I switched over to my right, but I could still hear their conversation.

Wes didn’t lean on enormous words. She spoke simply but carefully. She explained things accurately to the nurse, recounting what Heather and I had told her and leading into her first changes. What I didn’t know was that the librarian had taken her to the bathroom in the back of the library and given her a pair of small pants from what sounded like a very odd lost and found area (who loses their clothes in a library?).

I soon heard Wes undressing behind the separator. Medical stuff followed. She checked her pulse. A blood pressure cuff inflated and hissed. A stethoscope was adjusted. A small light clicked on and off. I mostly just heard these things, but I’d been to enough doctors to recognize them innately.

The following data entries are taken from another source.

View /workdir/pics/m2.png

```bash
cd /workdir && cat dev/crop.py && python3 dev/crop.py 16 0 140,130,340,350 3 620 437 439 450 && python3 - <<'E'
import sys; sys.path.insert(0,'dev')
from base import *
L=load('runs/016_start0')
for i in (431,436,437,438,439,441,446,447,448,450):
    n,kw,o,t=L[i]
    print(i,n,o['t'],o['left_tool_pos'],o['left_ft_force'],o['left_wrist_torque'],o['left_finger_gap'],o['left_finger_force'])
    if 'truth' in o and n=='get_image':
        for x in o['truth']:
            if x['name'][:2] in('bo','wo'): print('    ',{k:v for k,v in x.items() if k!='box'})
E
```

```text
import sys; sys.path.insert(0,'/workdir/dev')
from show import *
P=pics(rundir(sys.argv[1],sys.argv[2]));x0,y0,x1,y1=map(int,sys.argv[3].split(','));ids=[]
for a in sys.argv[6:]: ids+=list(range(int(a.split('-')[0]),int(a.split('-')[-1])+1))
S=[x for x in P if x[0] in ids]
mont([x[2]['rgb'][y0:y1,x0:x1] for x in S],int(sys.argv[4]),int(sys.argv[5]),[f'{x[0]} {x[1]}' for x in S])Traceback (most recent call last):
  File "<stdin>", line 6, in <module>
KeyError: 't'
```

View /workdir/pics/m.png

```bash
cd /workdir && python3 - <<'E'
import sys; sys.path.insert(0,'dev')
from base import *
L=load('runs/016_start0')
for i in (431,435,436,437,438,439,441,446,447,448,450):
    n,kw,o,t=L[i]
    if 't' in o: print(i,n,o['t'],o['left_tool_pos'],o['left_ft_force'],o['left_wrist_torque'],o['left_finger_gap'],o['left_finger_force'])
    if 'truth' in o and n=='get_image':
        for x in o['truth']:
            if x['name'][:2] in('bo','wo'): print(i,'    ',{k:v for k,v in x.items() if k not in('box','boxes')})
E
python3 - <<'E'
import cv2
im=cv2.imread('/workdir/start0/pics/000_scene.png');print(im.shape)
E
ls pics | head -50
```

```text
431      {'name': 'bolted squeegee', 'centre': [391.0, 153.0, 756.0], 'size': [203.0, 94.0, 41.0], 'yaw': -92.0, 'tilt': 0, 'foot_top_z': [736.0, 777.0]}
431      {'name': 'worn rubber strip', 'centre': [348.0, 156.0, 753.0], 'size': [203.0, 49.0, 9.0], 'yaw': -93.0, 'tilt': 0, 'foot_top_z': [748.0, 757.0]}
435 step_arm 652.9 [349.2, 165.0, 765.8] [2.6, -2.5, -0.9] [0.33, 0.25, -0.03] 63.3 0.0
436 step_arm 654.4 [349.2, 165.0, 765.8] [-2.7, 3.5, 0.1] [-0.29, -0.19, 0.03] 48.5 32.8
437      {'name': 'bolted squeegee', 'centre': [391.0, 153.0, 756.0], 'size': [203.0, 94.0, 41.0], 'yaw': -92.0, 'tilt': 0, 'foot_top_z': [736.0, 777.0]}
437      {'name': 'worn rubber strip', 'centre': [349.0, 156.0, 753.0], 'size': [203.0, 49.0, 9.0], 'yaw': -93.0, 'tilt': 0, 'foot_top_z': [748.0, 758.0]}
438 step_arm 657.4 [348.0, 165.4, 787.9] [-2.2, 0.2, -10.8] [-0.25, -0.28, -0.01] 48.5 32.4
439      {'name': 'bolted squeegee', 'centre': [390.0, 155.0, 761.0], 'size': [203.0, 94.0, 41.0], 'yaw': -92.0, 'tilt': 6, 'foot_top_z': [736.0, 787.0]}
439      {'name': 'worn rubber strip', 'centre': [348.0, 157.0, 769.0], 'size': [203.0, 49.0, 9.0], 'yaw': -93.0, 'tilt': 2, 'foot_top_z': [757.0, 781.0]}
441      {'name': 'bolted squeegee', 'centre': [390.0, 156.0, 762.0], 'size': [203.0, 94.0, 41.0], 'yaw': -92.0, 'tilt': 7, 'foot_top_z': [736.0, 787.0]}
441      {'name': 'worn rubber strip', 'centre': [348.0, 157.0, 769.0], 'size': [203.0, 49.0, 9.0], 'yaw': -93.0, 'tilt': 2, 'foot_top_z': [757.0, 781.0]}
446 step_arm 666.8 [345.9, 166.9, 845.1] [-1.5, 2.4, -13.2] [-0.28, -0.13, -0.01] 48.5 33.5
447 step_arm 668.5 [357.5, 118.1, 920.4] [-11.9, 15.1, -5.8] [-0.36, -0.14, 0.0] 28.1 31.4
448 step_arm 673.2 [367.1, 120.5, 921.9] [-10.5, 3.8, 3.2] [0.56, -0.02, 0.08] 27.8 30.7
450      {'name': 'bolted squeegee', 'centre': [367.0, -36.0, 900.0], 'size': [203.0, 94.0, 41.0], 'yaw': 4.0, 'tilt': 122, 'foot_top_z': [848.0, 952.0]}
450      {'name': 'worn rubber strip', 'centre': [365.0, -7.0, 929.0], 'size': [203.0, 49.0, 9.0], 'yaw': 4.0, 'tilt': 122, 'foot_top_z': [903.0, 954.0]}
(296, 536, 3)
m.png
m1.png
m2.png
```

After all that, the nurse let out a long sigh. She asked for certain details again. It sounded like she was skeptical, but it had happened in view of the rest of the class. The separator moved away, and Wes emerged in a different shirt, a simple green one with a “Healthy Living” logo for some event which happened not too long ago. She looked presentable but it was obvious she wasn’t wearing anything else under the shirt.

It was now my turn. I was led behind, examined, and questioned. I reiterated all I’d said before, along with explaining, “I just felt randomly miffed at Wes. He’s well…we kinda sorta dated for a little bit…When I got upset...was just before all of this started happening to him.”

Not entirely accurate, but I felt like it was enough for a nurse. I went through all the medical prodding. I seemed to pass her basic exam. There wasn’t anything weird about me on the surface. The nurse didn’t show any obvious changes I could tell from briefly touching and being around me.

When I was done, I saw Wes had laid down on the cot closest to the door. Mine was pretty close to it but still further than the test distance from the library. As if that mattered now. I leaned towards the far side (which was fine, since that was still the left side).

As the nurse made extensive notes, I looked over at Wes. I really wanted to hug her but that wouldn’t be helping. It was disconcerting to look into the face of someone I knew, to see the kind of expressions they made (especially under stress), and for that face to be one I’d never seen before.